Researchers seek to combat laurel wilt disease in avocados

A $5 million USDA grant will support efforts to expand avocado production and stop the spread of a disease that has destroyed 350,000 avocado trees in Florida.

Avocado tree
A University of Florida research team will test new varieties for cold and disease resistance in the hope of expanding avocado production beyond Miami-Dade County, according to the university.
(Photo: Jaboo_foto, Adobe Stock)

A University of Florida research team has secured a $5 million grant from the USDA to improve control and mitigation of laurel wilt disease and its vector, the redbay ambrosia beetle, which threatens the expansion of avocado production in the state.

The research team also will test new varieties for cold and disease resistance in the hope of expanding avocado production beyond Miami-Dade County, according to the university.

“Laurel wilt is the most devastating disease to avocado trees in the world,” Jeffrey Rollins, principal investigator and a professor of plant pathology at the University of Florida Institute of Food and Agricultural Sciences, said in a news report from the university. “Trees infested with this pathogen die within four to eight weeks.”

The pathogen for laurel wilt disease is transmitted by four to five ambrosia beetle species and root grafts of adjacent avocado trees.

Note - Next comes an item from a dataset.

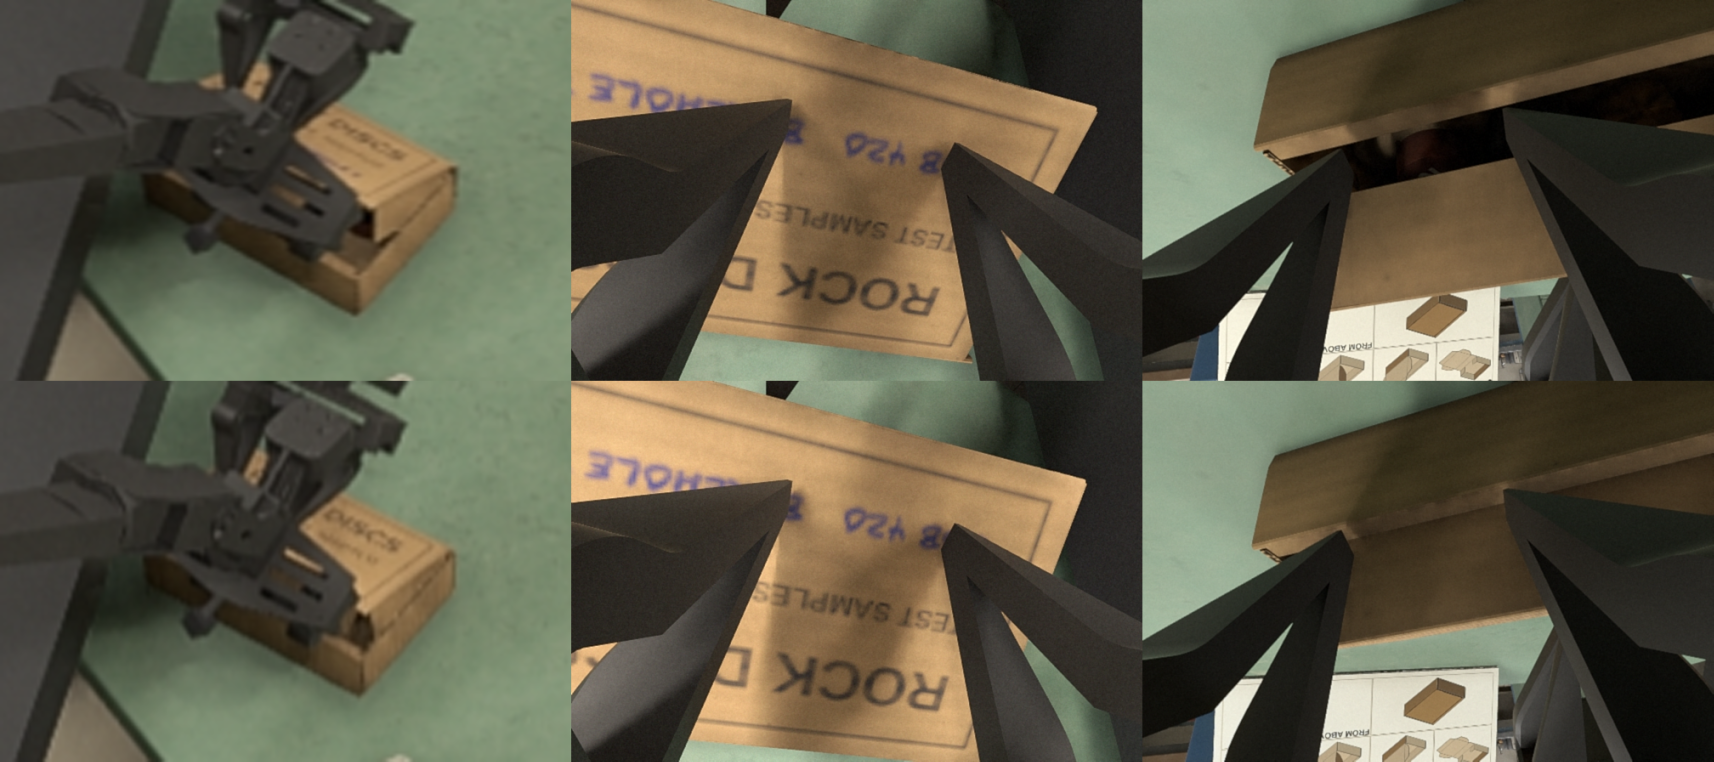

Laurel wilt has severely impacted the avocado industry in South Florida, said Jonathan Crane, a co-principal investigator and a tropical fruit crop specialist at UF/IFAS Tropical Research and Education Center. Crane estimates production has been reduced by 50% because of the disease. Rollins said laurel wilt has destroyed more than 350,000 trees in Florida.

“Growers are interested in increasing commercial acreage in Central Florida, thanks to a variety of conditions, one being warmer climates shifting to the north. Currently, avocadoes can be found growing as far north as Polk County,” Crane told the university.

Laurel wilt was first discovered in Florida in 2012 and was initially spread by the redbay ambrosia beetle, according to the university.

“The pathogen has now spread to 10 ambrosia beetle species, five of which we know can transmit the disease,” Crane said. “That completely complicates everything. There is more at stake because the problem stretches beyond Florida into other avocado-producing states, posing significant risks.”

The university said the research team hopes to put a stop to the spread of the disease.

“The danger doesn’t stop at Florida’s borders,” Rollins told the university. “Laurel wilt is a threat, with its spread already reaching Texas and Kentucky and [it] potentially could devastate California.”